Guess who just came back after more than a year because their life has been an absolutely hurricane of chaos
Both good and bad.
You're probably wondering why I just disappeared for so long
Many things happened to me during this past 2 years.
I got a temporary job for a couple of months, moved to a new place, and met new amazing people.
And also had not-so great experiences.
Manly, a extreme burnout and an artblock for almost 10 months.
When I made my last post, I didn't expected any the things that happened
I was trying to juggle so many stuff at once
That I couldn't even have the energy to draw basic sketches, and the constant pressure that I felt to post more content combined with this, made me unable to make anything to post online.
To the point that the ideia alone to draw something would make me feel drained.
Because it felt more of a burden and obligation than the passion and love I initially felt.
Then I realized, the reason behind that feeling, was because the job that I had was making me not have energy throughout the day in general, and I was not fully enjoying my projects because I felt pressure to finish faster instead of making something with love.
It made not want to continue any of them.
But now I feel much better, I'm still recovering from the burnout.
So what exactly would that mean for the future? Am I going back to posting again?
The answer is yes. But this time, some things need to change
What type of change? You may ask
To put it simply, I will post more freely, meaning I will post but in my own time, I'll still try to maintain a type of schedule so I don't spend many months without posting
But yeah, I try to be more reasonable with my limits from now on
Talking about limits, I'll probably post more simple stuff, like sketches, non finished pieces and other stuff like that. Another thing that caused my burnout, was forcing myself to only make finished pieces even if was one that I didn't even liked anymore.

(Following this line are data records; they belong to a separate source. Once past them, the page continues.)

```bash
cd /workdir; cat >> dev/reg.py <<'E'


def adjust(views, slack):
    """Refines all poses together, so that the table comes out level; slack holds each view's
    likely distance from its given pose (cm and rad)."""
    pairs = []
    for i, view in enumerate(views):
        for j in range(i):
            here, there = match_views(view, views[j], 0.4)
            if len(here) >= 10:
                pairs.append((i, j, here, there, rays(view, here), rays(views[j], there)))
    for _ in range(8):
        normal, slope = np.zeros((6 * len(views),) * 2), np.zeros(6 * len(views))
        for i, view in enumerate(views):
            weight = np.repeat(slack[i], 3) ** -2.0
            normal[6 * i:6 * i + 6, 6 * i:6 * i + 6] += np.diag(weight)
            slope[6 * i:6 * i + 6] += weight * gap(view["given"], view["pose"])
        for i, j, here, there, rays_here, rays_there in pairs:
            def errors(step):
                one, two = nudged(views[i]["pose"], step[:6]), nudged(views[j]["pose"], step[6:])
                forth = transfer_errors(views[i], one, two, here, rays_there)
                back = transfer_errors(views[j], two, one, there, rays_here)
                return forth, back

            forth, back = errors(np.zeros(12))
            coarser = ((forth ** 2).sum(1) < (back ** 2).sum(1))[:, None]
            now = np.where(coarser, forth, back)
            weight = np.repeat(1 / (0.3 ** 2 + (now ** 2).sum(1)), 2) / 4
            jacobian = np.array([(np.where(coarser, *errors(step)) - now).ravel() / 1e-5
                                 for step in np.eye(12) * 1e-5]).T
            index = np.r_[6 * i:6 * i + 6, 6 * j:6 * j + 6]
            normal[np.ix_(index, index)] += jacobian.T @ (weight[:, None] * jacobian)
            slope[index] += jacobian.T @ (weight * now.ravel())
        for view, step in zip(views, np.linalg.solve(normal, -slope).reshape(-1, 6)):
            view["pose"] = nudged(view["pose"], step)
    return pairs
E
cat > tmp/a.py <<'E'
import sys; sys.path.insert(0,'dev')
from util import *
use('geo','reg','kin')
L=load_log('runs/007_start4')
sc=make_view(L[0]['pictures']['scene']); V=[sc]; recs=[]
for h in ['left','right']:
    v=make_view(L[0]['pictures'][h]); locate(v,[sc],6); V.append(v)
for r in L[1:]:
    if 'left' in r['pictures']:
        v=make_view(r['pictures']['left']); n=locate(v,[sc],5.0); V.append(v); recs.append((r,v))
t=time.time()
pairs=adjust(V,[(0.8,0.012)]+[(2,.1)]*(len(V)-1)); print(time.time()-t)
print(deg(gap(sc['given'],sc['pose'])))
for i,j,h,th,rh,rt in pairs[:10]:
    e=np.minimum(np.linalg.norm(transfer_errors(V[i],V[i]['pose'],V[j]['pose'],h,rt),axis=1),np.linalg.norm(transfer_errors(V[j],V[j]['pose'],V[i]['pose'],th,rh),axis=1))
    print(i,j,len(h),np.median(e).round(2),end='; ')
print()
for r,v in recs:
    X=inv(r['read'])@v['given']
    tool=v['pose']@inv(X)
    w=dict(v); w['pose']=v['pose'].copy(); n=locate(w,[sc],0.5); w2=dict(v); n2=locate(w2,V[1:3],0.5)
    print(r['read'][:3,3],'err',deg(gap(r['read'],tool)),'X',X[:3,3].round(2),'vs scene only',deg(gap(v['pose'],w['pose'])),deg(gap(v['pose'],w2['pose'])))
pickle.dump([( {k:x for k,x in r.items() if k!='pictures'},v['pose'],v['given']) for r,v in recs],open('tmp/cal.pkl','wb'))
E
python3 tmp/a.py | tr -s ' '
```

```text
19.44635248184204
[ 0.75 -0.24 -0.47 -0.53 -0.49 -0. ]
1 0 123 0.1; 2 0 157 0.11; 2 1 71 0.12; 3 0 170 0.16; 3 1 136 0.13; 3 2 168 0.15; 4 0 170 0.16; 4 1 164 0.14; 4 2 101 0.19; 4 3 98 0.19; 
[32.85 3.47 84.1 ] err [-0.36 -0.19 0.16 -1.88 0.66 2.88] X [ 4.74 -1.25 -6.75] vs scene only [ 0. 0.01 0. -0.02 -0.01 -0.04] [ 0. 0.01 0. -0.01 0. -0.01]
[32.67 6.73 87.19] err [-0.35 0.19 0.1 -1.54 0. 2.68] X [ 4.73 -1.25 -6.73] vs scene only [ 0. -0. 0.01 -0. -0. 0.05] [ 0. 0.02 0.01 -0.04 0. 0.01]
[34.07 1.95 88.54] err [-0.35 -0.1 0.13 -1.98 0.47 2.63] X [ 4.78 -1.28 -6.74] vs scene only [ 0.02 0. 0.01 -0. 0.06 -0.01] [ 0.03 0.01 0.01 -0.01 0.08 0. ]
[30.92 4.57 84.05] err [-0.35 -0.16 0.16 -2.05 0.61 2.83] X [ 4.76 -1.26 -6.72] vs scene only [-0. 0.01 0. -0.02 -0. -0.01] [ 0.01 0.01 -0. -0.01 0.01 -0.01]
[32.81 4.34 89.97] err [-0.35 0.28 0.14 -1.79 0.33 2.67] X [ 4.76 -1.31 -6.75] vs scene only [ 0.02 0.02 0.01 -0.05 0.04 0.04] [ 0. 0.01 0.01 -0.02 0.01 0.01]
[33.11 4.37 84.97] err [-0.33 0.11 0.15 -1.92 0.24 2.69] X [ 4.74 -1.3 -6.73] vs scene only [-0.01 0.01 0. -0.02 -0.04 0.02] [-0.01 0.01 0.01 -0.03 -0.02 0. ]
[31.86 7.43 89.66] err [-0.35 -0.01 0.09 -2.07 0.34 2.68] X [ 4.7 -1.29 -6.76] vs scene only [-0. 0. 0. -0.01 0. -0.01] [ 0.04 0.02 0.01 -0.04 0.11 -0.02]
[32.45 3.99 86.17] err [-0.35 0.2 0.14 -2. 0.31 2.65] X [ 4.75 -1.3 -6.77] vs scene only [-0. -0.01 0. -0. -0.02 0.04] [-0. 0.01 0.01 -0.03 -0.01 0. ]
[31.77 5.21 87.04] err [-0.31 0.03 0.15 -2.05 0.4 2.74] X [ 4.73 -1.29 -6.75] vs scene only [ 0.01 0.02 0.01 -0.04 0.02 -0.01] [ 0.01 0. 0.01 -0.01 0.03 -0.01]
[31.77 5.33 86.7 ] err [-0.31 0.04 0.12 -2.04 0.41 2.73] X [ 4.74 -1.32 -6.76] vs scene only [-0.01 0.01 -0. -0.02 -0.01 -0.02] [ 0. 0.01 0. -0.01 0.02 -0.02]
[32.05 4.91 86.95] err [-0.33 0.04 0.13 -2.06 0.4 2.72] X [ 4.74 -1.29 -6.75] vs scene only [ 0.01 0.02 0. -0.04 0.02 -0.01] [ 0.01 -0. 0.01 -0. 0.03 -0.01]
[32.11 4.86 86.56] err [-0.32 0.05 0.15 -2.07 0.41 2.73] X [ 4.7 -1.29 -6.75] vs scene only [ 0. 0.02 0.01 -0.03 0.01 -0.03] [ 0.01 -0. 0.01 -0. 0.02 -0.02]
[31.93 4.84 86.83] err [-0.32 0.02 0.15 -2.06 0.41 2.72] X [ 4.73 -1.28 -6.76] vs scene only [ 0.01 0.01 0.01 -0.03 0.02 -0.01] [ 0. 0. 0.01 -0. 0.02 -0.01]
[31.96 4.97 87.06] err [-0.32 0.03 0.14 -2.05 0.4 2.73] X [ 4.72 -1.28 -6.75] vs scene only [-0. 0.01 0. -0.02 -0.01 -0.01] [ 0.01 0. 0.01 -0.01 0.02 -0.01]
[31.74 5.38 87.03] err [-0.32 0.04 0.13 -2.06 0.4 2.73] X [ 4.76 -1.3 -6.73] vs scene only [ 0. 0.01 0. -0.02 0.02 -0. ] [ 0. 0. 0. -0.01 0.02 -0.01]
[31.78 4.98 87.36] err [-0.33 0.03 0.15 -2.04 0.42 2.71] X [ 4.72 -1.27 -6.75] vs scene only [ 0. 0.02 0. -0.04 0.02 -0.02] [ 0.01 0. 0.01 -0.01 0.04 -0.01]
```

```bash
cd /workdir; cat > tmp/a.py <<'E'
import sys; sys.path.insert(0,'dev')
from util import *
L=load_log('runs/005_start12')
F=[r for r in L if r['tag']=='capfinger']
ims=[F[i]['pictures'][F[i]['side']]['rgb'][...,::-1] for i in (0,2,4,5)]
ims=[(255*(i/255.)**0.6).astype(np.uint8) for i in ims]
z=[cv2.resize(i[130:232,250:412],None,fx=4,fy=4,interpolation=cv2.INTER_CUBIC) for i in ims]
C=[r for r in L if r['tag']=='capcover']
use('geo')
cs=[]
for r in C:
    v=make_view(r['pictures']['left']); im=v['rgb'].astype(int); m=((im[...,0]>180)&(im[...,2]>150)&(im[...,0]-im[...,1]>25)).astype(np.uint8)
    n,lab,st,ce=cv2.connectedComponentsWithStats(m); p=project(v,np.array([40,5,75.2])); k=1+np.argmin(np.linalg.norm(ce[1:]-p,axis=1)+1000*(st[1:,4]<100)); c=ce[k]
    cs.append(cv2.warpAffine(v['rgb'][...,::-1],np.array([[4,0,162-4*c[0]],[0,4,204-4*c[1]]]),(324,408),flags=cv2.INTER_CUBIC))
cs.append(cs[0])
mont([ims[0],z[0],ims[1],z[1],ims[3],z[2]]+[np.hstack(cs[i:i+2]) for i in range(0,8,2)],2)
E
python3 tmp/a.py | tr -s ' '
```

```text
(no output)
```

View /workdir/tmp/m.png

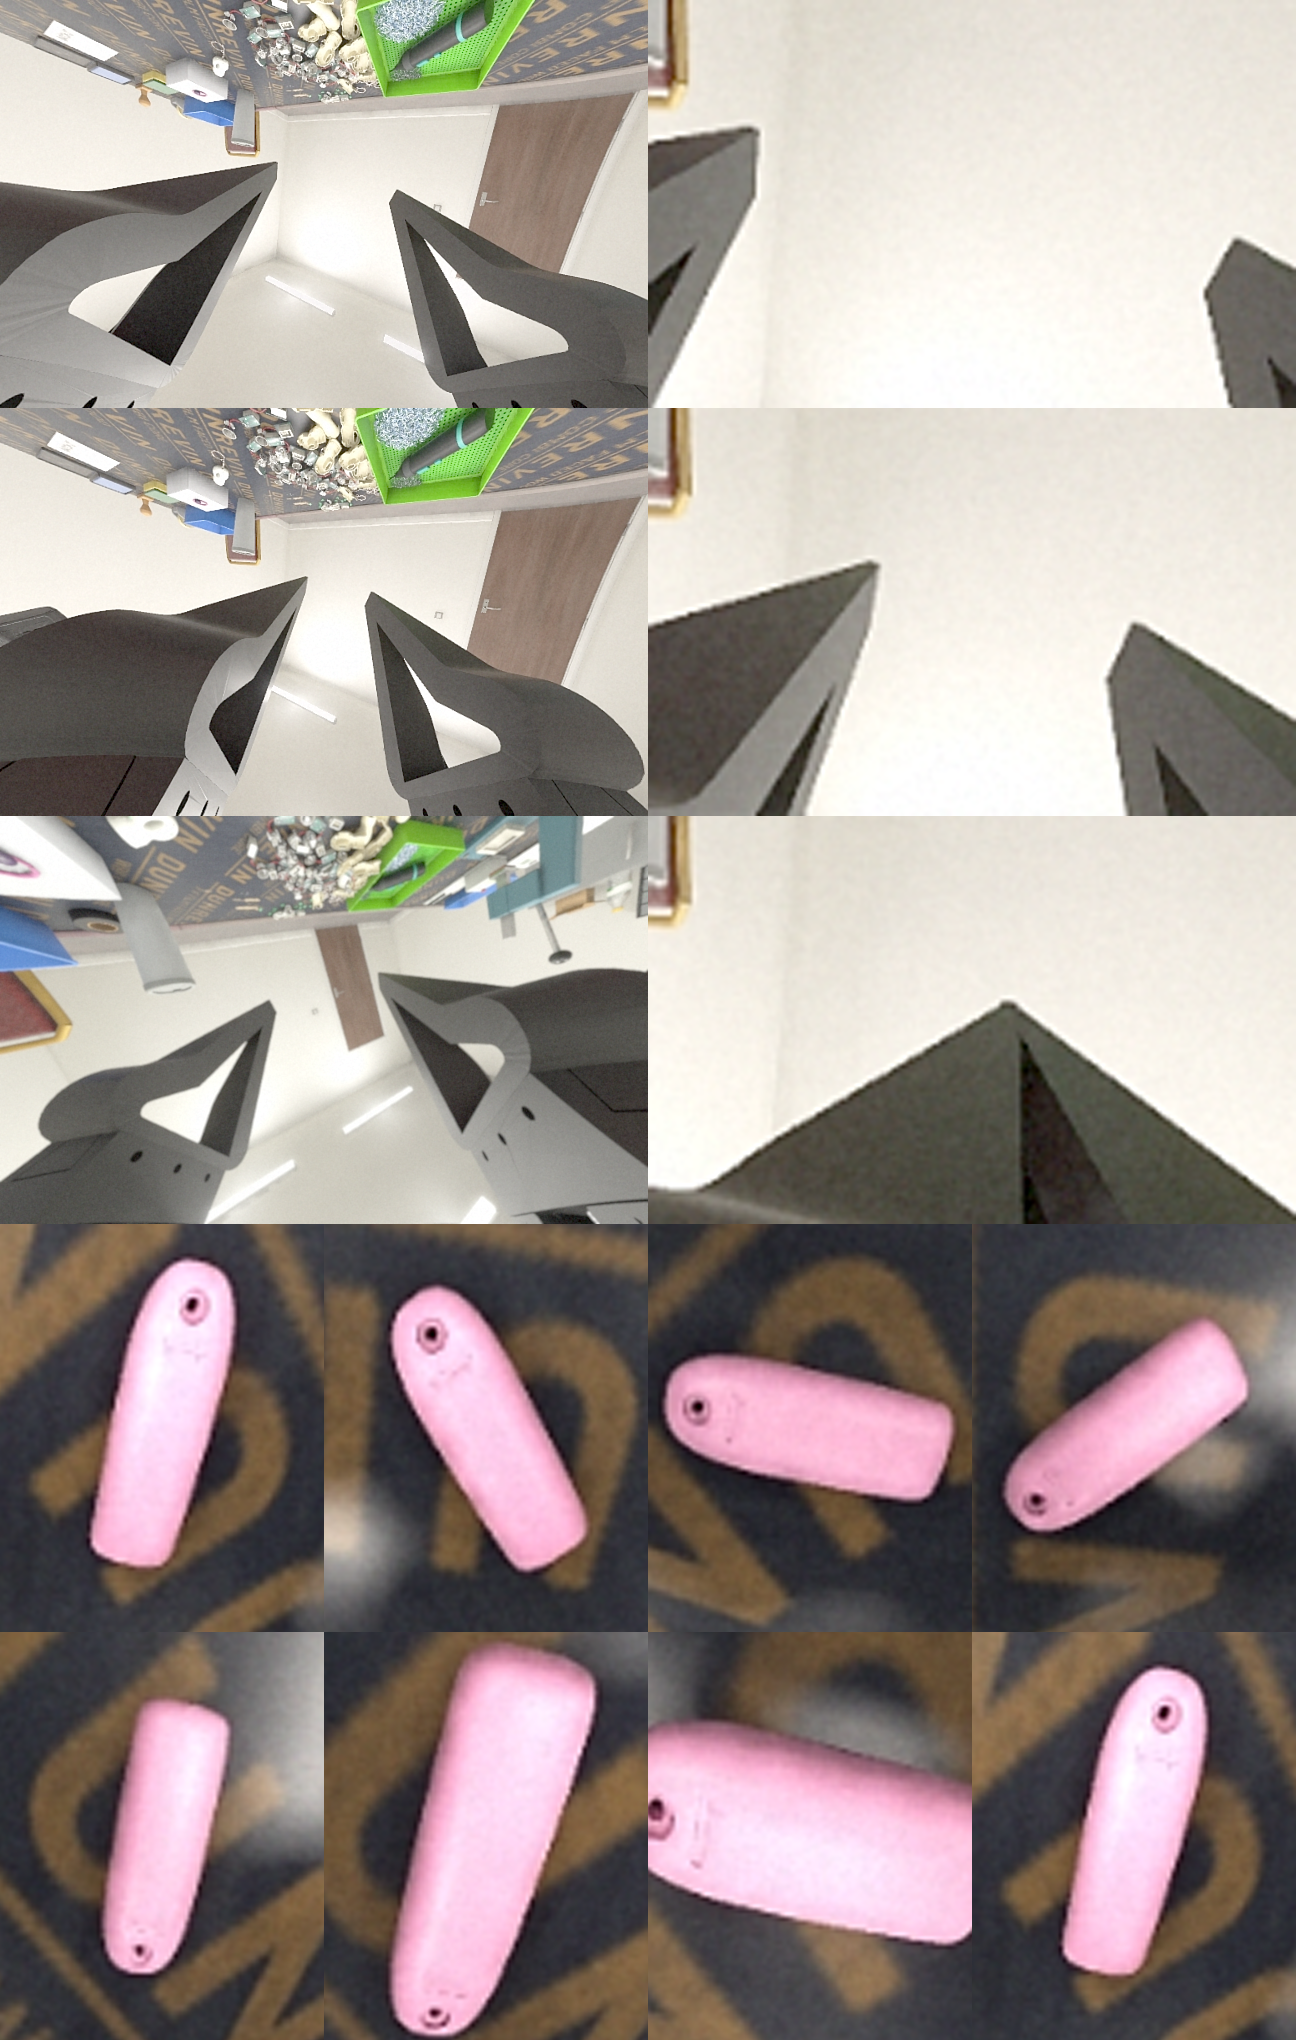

I will also start experimenting with new stuff in my artstyle, I felt very limited sticking with only one way to do things and I want to change that.
So, I think that's all I have to say, I hope this year will be better for me and my art, I don't want to experience the same thing again, with multiple things taking my time and draining me and not letting me be creative
My next post It will be regarding my socials, I recommend seeing that because there will be important changes.
To all the people that stayed following me even during this situations
Thank you
You're the people that keep me inspired to keep going
That's all for today, I hope everyone is having a great day and i'll see you next time!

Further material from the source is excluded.